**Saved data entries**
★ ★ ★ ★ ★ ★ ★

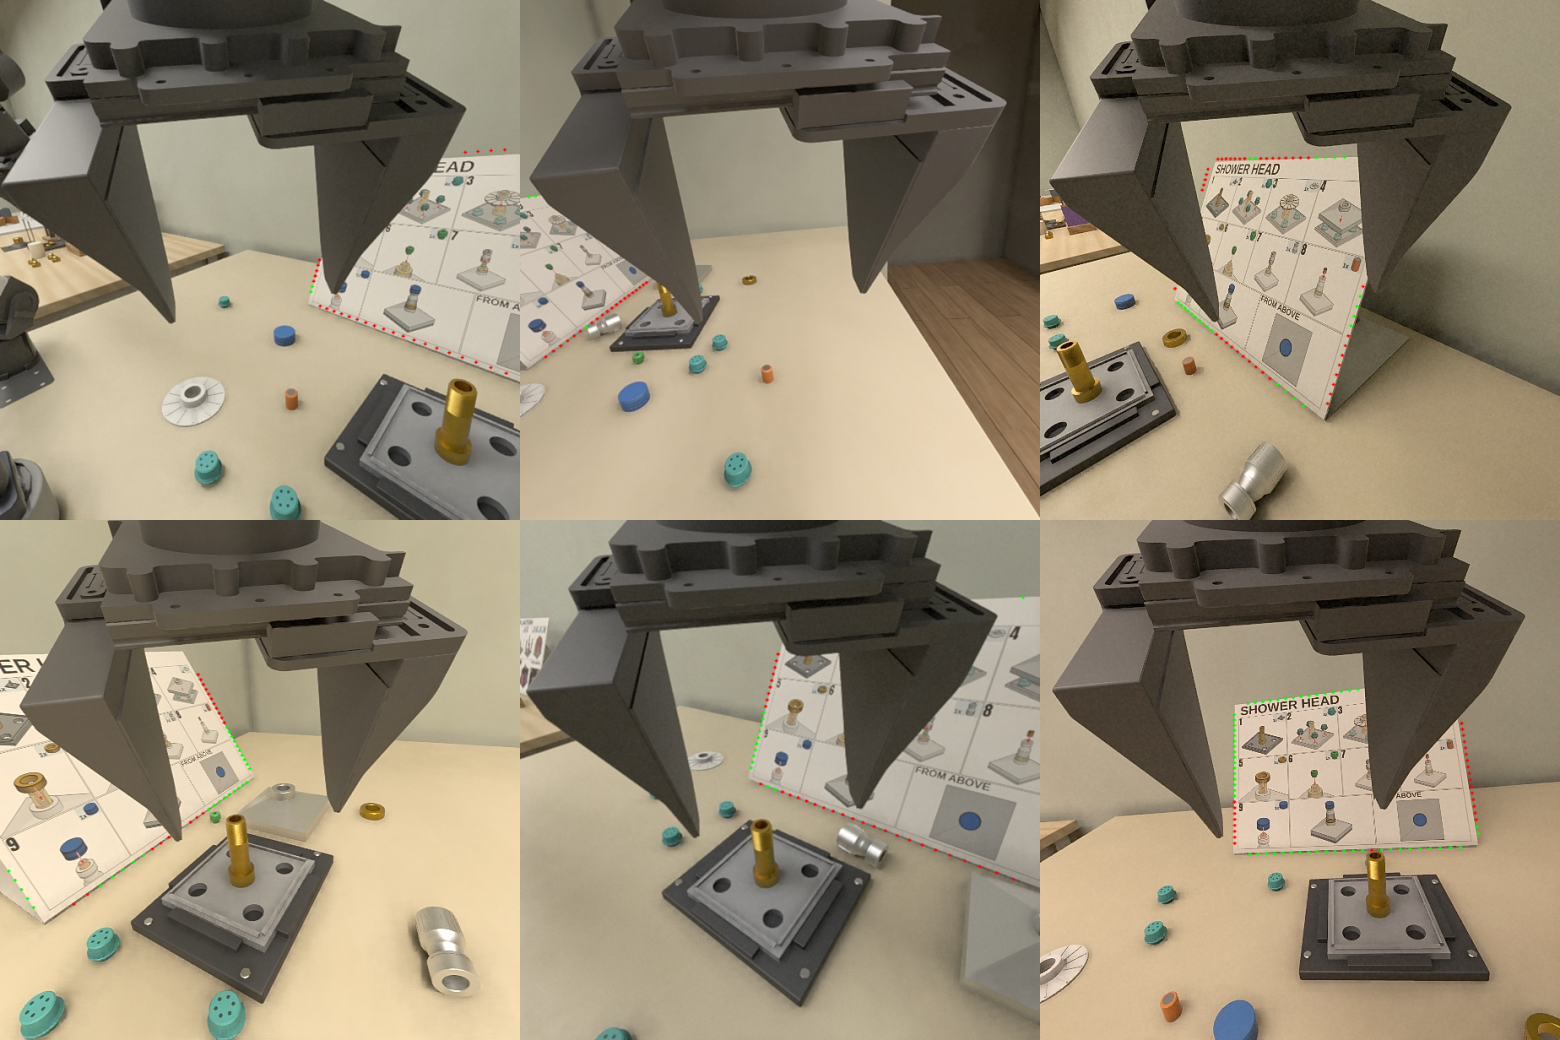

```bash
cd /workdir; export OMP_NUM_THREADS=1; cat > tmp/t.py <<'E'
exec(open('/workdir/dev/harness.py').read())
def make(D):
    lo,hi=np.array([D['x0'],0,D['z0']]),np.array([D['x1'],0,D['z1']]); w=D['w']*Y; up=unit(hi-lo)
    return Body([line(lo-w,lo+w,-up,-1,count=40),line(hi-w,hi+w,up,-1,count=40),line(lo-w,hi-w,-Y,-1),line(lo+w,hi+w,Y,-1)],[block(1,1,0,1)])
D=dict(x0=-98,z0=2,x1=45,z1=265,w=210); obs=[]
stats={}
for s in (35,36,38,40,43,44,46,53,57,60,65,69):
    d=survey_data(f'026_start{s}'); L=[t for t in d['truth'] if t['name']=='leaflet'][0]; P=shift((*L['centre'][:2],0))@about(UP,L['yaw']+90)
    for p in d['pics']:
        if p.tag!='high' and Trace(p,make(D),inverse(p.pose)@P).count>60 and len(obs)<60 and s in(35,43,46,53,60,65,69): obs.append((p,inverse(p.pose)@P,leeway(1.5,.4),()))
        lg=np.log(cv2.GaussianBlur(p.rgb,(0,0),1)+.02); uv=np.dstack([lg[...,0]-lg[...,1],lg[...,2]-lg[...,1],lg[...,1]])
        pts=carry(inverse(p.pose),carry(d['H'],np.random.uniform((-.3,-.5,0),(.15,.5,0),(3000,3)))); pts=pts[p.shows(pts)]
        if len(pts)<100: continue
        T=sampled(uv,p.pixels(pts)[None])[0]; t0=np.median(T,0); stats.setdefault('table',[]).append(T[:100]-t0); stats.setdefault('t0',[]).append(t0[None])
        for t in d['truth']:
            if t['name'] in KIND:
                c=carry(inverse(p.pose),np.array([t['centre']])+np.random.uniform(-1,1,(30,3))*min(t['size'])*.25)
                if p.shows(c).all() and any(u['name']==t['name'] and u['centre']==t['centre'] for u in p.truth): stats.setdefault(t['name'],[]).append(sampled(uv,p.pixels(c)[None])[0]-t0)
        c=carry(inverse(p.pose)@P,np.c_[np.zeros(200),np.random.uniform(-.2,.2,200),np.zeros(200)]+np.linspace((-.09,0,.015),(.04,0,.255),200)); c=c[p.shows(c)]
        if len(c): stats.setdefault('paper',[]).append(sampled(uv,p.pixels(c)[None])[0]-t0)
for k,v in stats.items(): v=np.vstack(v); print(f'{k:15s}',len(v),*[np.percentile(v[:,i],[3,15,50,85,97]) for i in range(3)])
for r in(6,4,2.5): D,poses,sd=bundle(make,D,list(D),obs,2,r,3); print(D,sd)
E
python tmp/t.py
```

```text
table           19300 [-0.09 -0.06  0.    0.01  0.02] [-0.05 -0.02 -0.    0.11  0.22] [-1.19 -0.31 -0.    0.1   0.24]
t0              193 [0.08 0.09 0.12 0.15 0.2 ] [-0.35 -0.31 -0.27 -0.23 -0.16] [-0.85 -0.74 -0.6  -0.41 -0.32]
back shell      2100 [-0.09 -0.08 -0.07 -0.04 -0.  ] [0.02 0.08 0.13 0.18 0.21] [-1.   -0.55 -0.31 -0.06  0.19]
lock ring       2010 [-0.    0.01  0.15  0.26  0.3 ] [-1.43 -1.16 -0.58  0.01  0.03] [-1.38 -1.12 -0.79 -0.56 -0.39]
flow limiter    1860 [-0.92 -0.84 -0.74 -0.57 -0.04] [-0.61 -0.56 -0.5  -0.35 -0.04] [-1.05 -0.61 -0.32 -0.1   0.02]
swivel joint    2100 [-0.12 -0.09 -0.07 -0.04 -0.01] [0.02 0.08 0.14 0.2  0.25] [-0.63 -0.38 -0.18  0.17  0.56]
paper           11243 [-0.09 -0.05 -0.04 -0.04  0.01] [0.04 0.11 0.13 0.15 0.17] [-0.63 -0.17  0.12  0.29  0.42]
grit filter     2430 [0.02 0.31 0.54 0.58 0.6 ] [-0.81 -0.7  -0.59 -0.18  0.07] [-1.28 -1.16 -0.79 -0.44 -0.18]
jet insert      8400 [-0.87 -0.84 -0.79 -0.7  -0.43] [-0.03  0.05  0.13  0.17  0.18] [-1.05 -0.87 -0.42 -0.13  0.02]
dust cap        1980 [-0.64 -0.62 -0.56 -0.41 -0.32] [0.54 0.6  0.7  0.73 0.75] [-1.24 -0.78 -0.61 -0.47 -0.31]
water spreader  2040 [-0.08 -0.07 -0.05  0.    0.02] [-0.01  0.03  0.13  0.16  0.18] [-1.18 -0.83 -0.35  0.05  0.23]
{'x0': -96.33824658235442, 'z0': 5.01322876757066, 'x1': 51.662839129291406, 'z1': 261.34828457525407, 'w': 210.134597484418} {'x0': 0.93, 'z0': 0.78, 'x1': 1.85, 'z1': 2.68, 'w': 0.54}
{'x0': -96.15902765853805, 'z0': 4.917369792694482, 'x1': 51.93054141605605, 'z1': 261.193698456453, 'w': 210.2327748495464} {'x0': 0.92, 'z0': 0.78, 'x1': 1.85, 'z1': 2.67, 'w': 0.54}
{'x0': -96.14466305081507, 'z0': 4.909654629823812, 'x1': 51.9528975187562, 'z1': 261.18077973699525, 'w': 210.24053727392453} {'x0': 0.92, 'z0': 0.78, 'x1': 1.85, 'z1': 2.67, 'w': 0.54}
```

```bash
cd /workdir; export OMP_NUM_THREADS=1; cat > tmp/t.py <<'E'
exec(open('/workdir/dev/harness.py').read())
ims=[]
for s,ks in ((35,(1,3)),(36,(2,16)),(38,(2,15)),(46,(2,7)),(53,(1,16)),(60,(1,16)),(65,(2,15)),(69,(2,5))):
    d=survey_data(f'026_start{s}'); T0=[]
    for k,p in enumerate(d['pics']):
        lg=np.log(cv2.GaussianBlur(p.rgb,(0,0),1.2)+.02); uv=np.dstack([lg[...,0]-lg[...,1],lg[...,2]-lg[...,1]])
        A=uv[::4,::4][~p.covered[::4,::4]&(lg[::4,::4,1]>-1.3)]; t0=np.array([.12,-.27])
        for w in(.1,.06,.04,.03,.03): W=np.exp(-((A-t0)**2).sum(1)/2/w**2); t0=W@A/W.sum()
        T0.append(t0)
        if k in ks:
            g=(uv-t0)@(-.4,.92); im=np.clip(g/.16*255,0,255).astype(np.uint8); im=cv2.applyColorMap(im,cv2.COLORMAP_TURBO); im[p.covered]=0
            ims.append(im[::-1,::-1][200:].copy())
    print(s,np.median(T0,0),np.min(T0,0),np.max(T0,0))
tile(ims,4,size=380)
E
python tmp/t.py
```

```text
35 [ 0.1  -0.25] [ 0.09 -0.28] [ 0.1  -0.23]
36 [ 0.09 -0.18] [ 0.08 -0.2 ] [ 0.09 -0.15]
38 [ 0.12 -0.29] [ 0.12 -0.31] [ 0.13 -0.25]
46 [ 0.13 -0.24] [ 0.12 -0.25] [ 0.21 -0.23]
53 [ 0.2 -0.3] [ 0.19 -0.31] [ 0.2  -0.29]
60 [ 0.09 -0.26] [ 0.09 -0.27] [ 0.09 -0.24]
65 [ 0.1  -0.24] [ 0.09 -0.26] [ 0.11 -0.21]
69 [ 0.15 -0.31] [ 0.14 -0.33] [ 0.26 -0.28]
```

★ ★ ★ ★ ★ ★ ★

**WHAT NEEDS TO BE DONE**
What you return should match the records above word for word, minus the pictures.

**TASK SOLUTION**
```bash
cd /workdir; export OMP_NUM_THREADS=1; cat > tmp/t.py <<'E'
exec(open('/workdir/dev/harness.py').read())
def make(D):
    lo,hi=np.array([D['x0'],0,D['z0']]),np.array([D['x1'],0,D['z1']]); w=D['w']*Y; up=unit(hi-lo)
    return Body([line(lo-w,lo+w,-up,-1,count=40),line(hi-w,hi+w,up,-1,count=40),line(lo-w,hi-w,-Y,-1),line(lo+w,hi+w,Y,-1)],[block(1,1,0,1)])
D=dict(x0=-98,z0=2,x1=45,z1=265,w=210); obs=[]
stats={}
for s in (35,36,38,40,43,44,46,53,57,60,65,69):
    d=survey_data(f'026_start{s}'); L=[t for t in d['truth'] if t['name']=='leaflet'][0]; P=shift((*L['centre'][:2],0))@about(UP,L['yaw']+90)
    for p in d['pics']:
        if p.tag!='high' and Trace(p,make(D),inverse(p.pose)@P).count>60 and len(obs)<60 and s in(35,43,46,53,60,65,69): obs.append((p,inverse(p.pose)@P,leeway(1.5,.4),()))
        lg=np.log(cv2.GaussianBlur(p.rgb,(0,0),1)+.02); uv=np.dstack([lg[...,0]-lg[...,1],lg[...,2]-lg[...,1],lg[...,1]])
        pts=carry(inverse(p.pose),carry(d['H'],np.random.uniform((-.3,-.5,0),(.15,.5,0),(3000,3)))); pts=pts[p.shows(pts)]
        if len(pts)<100: continue
        T=sampled(uv,p.pixels(pts)[None])[0]; t0=np.median(T,0); stats.setdefault('table',[]).append(T[:100]-t0); stats.setdefault('t0',[]).append(t0[None])
        for t in d['truth']:
            if t['name'] in KIND:
                c=carry(inverse(p.pose),np.array([t['centre']])+np.random.uniform(-1,1,(30,3))*min(t['size'])*.25)
                if p.shows(c).all() and any(u['name']==t['name'] and u['centre']==t['centre'] for u in p.truth): stats.setdefault(t['name'],[]).append(sampled(uv,p.pixels(c)[None])[0]-t0)
        c=carry(inverse(p.pose)@P,np.c_[np.zeros(200),np.random.uniform(-.2,.2,200),np.zeros(200)]+np.linspace((-.09,0,.015),(.04,0,.255),200)); c=c[p.shows(c)]
        if len(c): stats.setdefault('paper',[]).append(sampled(uv,p.pixels(c)[None])[0]-t0)
for k,v in stats.items(): v=np.vstack(v); print(f'{k:15s}',len(v),*[np.percentile(v[:,i],[3,15,50,85,97]) for i in range(3)])
for r in(6,4,2.5): D,poses,sd=bundle(make,D,list(D),obs,2,r,3); print(D,sd)
E
python tmp/t.py
```

```text
table           19300 [-0.09 -0.06  0.    0.01  0.02] [-0.05 -0.02 -0.    0.11  0.22] [-1.19 -0.31 -0.    0.1   0.24]
t0              193 [0.08 0.09 0.12 0.15 0.2 ] [-0.35 -0.31 -0.27 -0.23 -0.16] [-0.85 -0.74 -0.6  -0.41 -0.32]
back shell      2100 [-0.09 -0.08 -0.07 -0.04 -0.  ] [0.02 0.08 0.13 0.18 0.21] [-1.   -0.55 -0.31 -0.06  0.19]
lock ring       2010 [-0.    0.01  0.15  0.26  0.3 ] [-1.43 -1.16 -0.58  0.01  0.03] [-1.38 -1.12 -0.79 -0.56 -0.39]
flow limiter    1860 [-0.92 -0.84 -0.74 -0.57 -0.04] [-0.61 -0.56 -0.5  -0.35 -0.04] [-1.05 -0.61 -0.32 -0.1   0.02]
swivel joint    2100 [-0.12 -0.09 -0.07 -0.04 -0.01] [0.02 0.08 0.14 0.2  0.25] [-0.63 -0.38 -0.18  0.17  0.56]
paper           11243 [-0.09 -0.05 -0.04 -0.04  0.01] [0.04 0.11 0.13 0.15 0.17] [-0.63 -0.17  0.12  0.29  0.42]
grit filter     2430 [0.02 0.31 0.54 0.58 0.6 ] [-0.81 -0.7  -0.59 -0.18  0.07] [-1.28 -1.16 -0.79 -0.44 -0.18]
jet insert      8400 [-0.87 -0.84 -0.79 -0.7  -0.43] [-0.03  0.05  0.13  0.17  0.18] [-1.05 -0.87 -0.42 -0.13  0.02]
dust cap        1980 [-0.64 -0.62 -0.56 -0.41 -0.32] [0.54 0.6  0.7  0.73 0.75] [-1.24 -0.78 -0.61 -0.47 -0.31]
water spreader  2040 [-0.08 -0.07 -0.05  0.    0.02] [-0.01  0.03  0.13  0.16  0.18] [-1.18 -0.83 -0.35  0.05  0.23]
{'x0': -96.33824658235442, 'z0': 5.01322876757066, 'x1': 51.662839129291406, 'z1': 261.34828457525407, 'w': 210.134597484418} {'x0': 0.93, 'z0': 0.78, 'x1': 1.85, 'z1': 2.68, 'w': 0.54}
{'x0': -96.15902765853805, 'z0': 4.917369792694482, 'x1': 51.93054141605605, 'z1': 261.193698456453, 'w': 210.2327748495464} {'x0': 0.92, 'z0': 0.78, 'x1': 1.85, 'z1': 2.67, 'w': 0.54}
{'x0': -96.14466305081507, 'z0': 4.909654629823812, 'x1': 51.9528975187562, 'z1': 261.18077973699525, 'w': 210.24053727392453} {'x0': 0.92, 'z0': 0.78, 'x1': 1.85, 'z1': 2.67, 'w': 0.54}
```

```bash
cd /workdir; export OMP_NUM_THREADS=1; cat > tmp/t.py <<'E'
exec(open('/workdir/dev/harness.py').read())
ims=[]
for s,ks in ((35,(1,3)),(36,(2,16)),(38,(2,15)),(46,(2,7)),(53,(1,16)),(60,(1,16)),(65,(2,15)),(69,(2,5))):
    d=survey_data(f'026_start{s}'); T0=[]
    for k,p in enumerate(d['pics']):
        lg=np.log(cv2.GaussianBlur(p.rgb,(0,0),1.2)+.02); uv=np.dstack([lg[...,0]-lg[...,1],lg[...,2]-lg[...,1]])
        A=uv[::4,::4][~p.covered[::4,::4]&(lg[::4,::4,1]>-1.3)]; t0=np.array([.12,-.27])
        for w in(.1,.06,.04,.03,.03): W=np.exp(-((A-t0)**2).sum(1)/2/w**2); t0=W@A/W.sum()
        T0.append(t0)
        if k in ks:
            g=(uv-t0)@(-.4,.92); im=np.clip(g/.16*255,0,255).astype(np.uint8); im=cv2.applyColorMap(im,cv2.COLORMAP_TURBO); im[p.covered]=0
            ims.append(im[::-1,::-1][200:].copy())
    print(s,np.median(T0,0),np.min(T0,0),np.max(T0,0))
tile(ims,4,size=380)
E
python tmp/t.py
```

```text
35 [ 0.1  -0.25] [ 0.09 -0.28] [ 0.1  -0.23]
36 [ 0.09 -0.18] [ 0.08 -0.2 ] [ 0.09 -0.15]
38 [ 0.12 -0.29] [ 0.12 -0.31] [ 0.13 -0.25]
46 [ 0.13 -0.24] [ 0.12 -0.25] [ 0.21 -0.23]
53 [ 0.2 -0.3] [ 0.19 -0.31] [ 0.2  -0.29]
60 [ 0.09 -0.26] [ 0.09 -0.27] [ 0.09 -0.24]
65 [ 0.1  -0.24] [ 0.09 -0.26] [ 0.11 -0.21]
69 [ 0.15 -0.31] [ 0.14 -0.33] [ 0.26 -0.28]
```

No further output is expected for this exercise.